Let the battle of wits, begin!
NAMI uses 'two turtle doves'.
EVE cosplays as Santa and gives Ms Doublefinger a present… turns out she didn't ask for a bomb for Christmas.
NAMI gives her flowers as an apology.
EVE has allergies and sneezes in her face.
NAMI fires a gloved fist.
EVE gives it a fist pump with a 'ba-la-la-la-la' and a magical wiggle of her fingers.
NAMI begins blowing bubbles.
EVE gets distracted and pops them gleefully.
NAMI gets stabbed.
EVE weeps like a child.
NAMI becomes a water feature.
EVE frolics in the water majestically.
NAMI uses THUNDERSHOCK - it's super effective.
EVE loses HP.
NAMI uses TORNADO - it's super effective.
NAMI and EVE defeated MISS DOUBLEFINGER.
Winner of Wits: "God" Usopp
Nami was pissed Usopp had won our Pokebattle of Wits. Arriving at the battlefield to rejoin all the other Strawhats, she had whacked him a good one with her Clima-tact.
"Nami! Eve! Mr Bushido! Everyone's safe!" Vivi exclaimed, a small smile of relief sat on her face.
Although Vivi had seriously stretched her definition of safe, looking between the swordsman that had blood dripping from him and his subordinate that looked like she had been chargrilled, her hair sticking up as if she had been caught in an explosion, a tattered marine hat hanging from one of her, err… points?
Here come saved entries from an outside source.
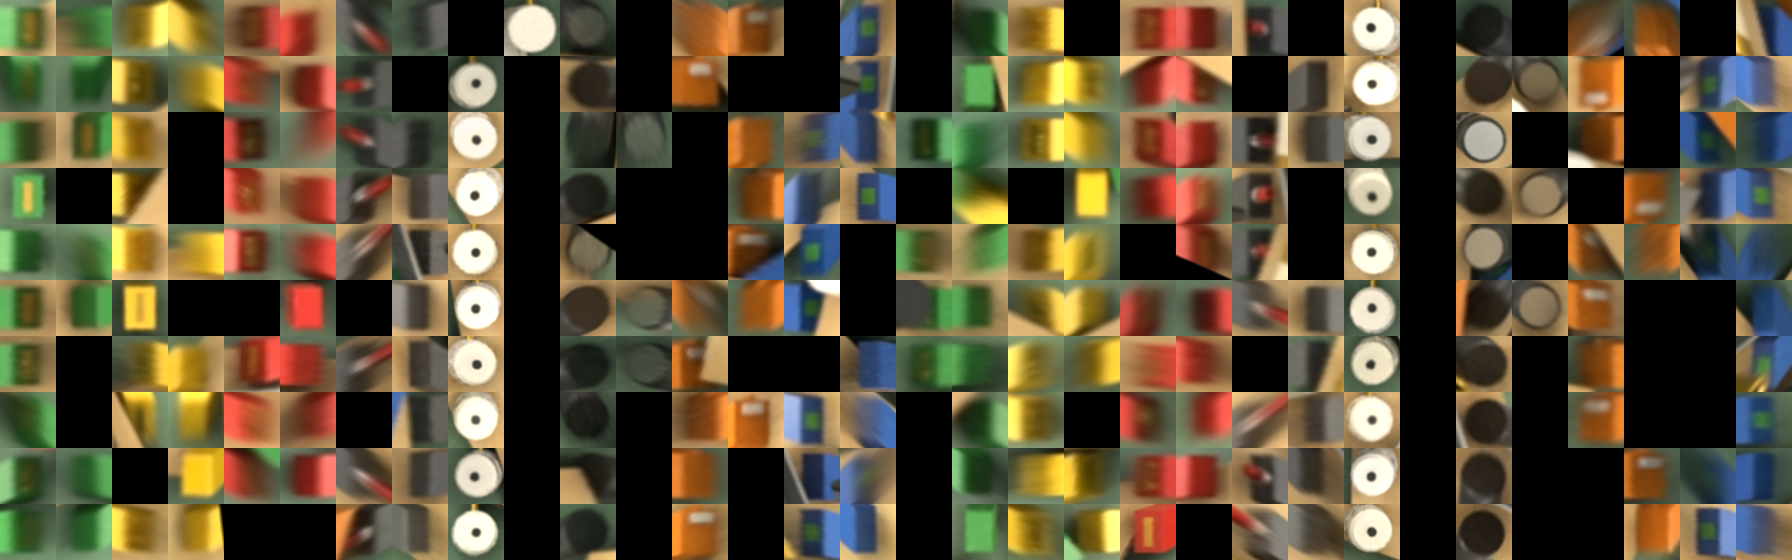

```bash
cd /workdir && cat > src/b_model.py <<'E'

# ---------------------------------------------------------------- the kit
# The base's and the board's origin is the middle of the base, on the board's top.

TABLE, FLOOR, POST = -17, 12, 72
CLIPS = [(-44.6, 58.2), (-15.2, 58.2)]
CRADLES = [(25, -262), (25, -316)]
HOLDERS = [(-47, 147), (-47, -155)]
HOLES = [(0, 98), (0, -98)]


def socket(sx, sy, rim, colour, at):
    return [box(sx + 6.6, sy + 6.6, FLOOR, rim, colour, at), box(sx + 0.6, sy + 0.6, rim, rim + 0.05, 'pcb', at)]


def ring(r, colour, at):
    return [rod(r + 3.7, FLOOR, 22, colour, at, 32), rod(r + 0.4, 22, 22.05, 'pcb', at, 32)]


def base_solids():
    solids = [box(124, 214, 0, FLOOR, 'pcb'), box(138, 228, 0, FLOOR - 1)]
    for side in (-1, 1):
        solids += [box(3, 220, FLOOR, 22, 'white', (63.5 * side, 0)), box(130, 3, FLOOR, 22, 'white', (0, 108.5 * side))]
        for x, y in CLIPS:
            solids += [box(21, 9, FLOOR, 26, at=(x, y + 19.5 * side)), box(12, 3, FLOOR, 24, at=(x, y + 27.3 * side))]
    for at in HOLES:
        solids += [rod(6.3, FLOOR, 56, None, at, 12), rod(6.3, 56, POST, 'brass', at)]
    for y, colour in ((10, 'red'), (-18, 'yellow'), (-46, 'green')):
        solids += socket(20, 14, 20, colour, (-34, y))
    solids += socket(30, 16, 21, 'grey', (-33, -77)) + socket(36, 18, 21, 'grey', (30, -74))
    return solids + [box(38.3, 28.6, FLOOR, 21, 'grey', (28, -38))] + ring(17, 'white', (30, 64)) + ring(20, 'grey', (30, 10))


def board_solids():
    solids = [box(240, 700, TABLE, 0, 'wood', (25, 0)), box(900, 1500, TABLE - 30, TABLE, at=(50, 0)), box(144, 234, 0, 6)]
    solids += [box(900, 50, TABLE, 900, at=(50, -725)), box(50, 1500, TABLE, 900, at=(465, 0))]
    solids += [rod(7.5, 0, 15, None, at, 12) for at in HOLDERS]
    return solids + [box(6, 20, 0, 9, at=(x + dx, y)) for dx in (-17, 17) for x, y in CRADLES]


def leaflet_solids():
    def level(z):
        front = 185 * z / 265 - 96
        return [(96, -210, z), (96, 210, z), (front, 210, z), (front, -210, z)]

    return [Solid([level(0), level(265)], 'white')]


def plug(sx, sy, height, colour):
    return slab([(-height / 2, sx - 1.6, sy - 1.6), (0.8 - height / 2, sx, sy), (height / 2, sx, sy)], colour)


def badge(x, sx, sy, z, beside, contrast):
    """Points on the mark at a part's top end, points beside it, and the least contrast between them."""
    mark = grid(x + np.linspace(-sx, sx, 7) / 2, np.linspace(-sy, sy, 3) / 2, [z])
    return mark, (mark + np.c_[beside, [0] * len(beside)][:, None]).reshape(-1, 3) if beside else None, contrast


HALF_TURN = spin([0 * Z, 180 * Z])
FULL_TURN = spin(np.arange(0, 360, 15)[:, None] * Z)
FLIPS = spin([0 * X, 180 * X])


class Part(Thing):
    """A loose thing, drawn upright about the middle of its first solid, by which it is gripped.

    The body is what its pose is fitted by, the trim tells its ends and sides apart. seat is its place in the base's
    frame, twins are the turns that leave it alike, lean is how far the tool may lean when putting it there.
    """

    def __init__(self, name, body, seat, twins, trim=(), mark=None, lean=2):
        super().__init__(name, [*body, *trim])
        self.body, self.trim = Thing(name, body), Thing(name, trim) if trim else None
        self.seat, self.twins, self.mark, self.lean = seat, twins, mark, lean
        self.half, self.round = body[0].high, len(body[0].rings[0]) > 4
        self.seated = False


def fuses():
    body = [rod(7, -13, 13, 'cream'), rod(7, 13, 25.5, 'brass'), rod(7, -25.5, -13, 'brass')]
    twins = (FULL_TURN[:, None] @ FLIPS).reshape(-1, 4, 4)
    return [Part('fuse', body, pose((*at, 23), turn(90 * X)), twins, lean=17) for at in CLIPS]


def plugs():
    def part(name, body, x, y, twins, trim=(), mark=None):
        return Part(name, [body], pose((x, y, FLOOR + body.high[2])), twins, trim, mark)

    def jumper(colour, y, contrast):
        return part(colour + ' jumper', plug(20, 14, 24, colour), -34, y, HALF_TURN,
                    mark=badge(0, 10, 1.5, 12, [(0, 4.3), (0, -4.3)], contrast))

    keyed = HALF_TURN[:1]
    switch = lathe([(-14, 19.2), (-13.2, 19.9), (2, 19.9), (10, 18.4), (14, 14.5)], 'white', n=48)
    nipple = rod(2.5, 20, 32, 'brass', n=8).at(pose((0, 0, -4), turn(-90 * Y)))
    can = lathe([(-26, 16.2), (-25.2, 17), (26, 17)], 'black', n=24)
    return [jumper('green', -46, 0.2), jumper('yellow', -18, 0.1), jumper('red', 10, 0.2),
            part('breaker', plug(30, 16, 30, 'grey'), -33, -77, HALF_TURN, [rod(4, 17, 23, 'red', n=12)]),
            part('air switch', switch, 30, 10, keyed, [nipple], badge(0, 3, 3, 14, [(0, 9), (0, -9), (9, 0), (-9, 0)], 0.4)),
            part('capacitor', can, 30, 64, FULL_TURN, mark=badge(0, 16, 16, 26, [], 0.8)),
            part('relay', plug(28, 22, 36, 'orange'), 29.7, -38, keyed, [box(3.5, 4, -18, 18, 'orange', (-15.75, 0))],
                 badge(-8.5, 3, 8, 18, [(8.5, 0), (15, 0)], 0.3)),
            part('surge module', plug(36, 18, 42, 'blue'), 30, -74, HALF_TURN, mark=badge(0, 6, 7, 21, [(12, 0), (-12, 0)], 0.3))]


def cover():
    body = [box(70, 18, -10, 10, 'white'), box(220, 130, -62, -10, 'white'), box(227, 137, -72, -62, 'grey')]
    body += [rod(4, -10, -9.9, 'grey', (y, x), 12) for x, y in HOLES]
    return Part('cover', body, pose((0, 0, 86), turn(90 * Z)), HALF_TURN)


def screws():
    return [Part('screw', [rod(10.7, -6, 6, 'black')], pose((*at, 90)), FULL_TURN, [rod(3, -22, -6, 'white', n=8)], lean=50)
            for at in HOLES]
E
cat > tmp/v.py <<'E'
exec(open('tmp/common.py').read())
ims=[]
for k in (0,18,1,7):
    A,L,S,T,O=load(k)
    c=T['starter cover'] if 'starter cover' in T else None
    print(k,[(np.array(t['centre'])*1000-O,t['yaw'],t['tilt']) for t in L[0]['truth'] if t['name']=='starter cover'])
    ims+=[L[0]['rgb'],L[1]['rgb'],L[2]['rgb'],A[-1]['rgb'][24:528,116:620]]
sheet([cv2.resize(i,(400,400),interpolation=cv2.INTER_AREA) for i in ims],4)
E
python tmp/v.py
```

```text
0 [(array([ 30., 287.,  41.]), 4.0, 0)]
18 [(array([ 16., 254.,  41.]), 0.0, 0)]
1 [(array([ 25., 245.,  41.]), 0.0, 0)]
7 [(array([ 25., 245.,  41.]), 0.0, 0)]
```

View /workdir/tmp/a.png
"How did you get Nami and Eve hurt?" Sanji inquired of my senpai.
"Aren't they alright?" Zoro queried, a thumb jabbed in our direction.
"I don't feel a thing," I beamed as my body spasmed and crackled with excess lightning.
"Sorry I lost to that guy once, but this time I won't lose," Luffy began, eyes shadowed beneath his signature straw hat.
"Hurry up with it," Zoro scoffed as I lifted a flag with 'LUFFY' on it with a twitch.
"-I'LL FINISH IT NOW… ALL OF IT!"
A/N: Pahaha it had been too long since Papa Buggy was mentioned! So two more chapters to go until the end of the Alabasta Arc which is where I've wrote up to. I have been writing... but no promises to more as of yet. But hopefully this was a bit of fun to read :D
The Killer: Naah, she's not insane... just... mentally challenged XD
Lily E. Miller: Ahh, I sense a great fan of senpai. I think they'd be cute together too, but I was trying to keep their relationship purely worshiper/worshipee. Also hopefully, you will love the next few chapters. Lots of Zoro!
Iris my Beloved: Last Airbender is literally my favourite thing ever. I couldn't not use the Sokka quote. Same. Ace is so cute! I must admit I was tempted to write him as interested in the pretty lady but looking at what we know of his character he's actually just really polite in canon.